Nuclear-Electric Modelling

This work will build on the computational study already performed by the student as part of their Physics Masters thesis. This involved the use of computational methods to assess the feasibility of using neutron irradiation to transmute diamond samples into beta-voltaic devices based upon Tritium, Carbon-14 and/or Beryllium-10. Such devices exhibit low power and exceptionally long lifetimes of 12, 5730 and 1.39 million years respectively. Furthermore, the prototypes produced will form the basis for the mass-manufacture of diamond beta-voltaic devices using radioisotopes re-purposed from nuclear waste. Additionally, the study explored the electronic behaviour of diamond for optimising thicknesses of such devices to maximise energy density and power output.
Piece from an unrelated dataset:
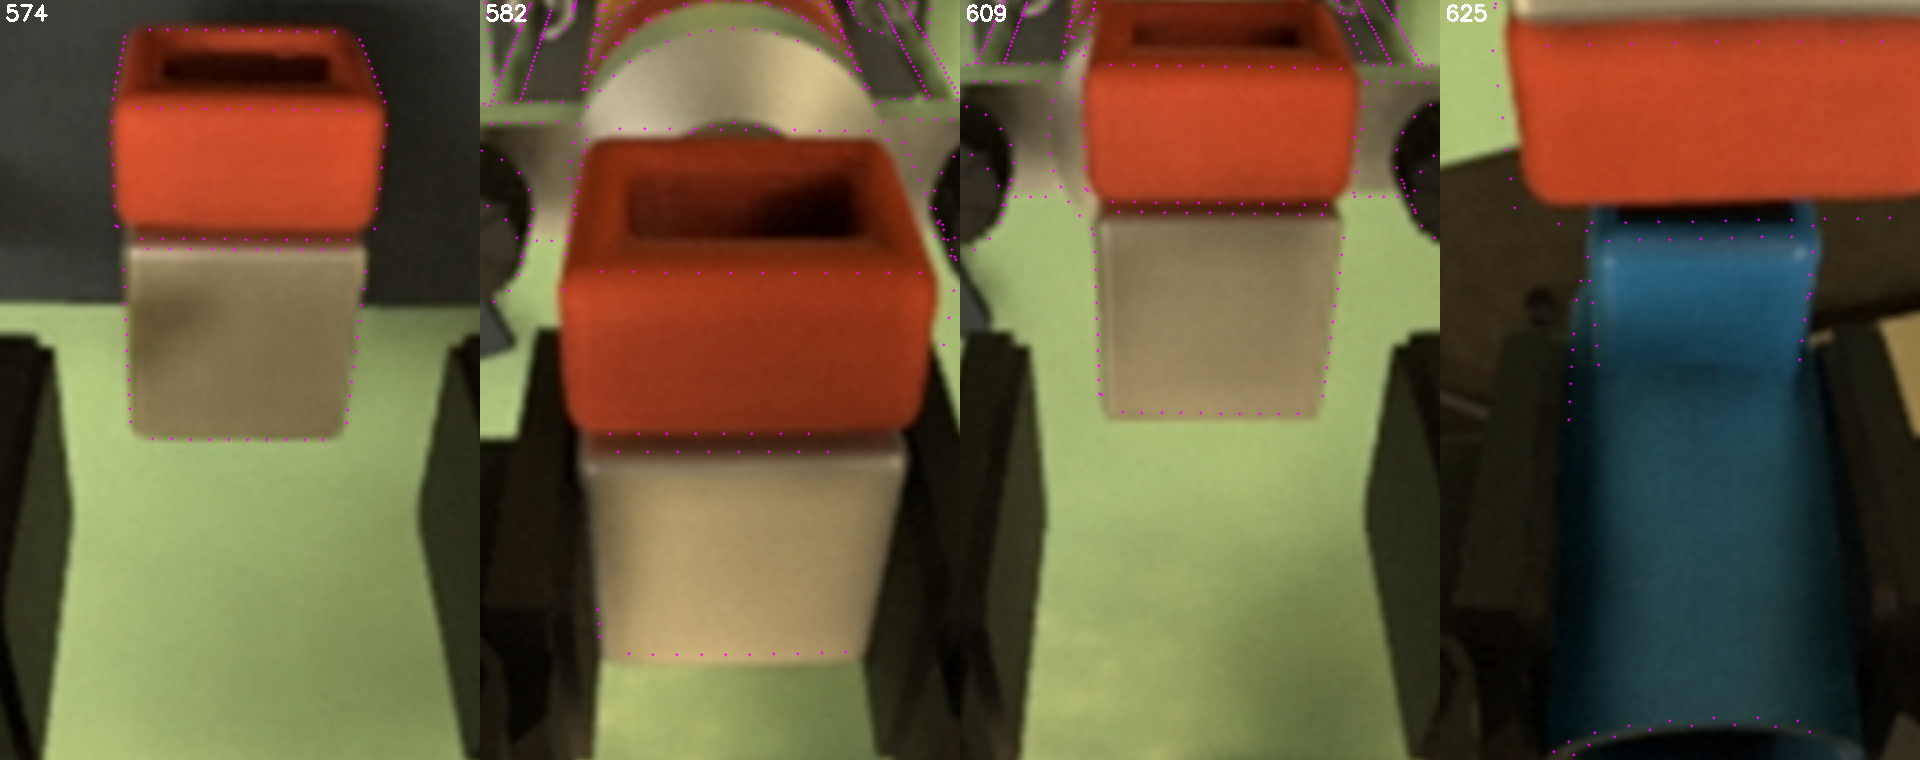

The work has proposed several designs for prototype compositions of synthetic diamond which will be manufactured over the coming months using cutting-edge methods to be irradiated at Kyoto University Research Reactor (KURRI) in Japan.
The modelling processes developed by the student also proved useful in characterising gamma energy harvesting in diamond; a key process in the use of diamond in fusion reactors as well as radiation detection and nuclear waste management. Such energy harvesting processes are analogous with other innovative energy industries where simulation techniques are increasingly relied upon.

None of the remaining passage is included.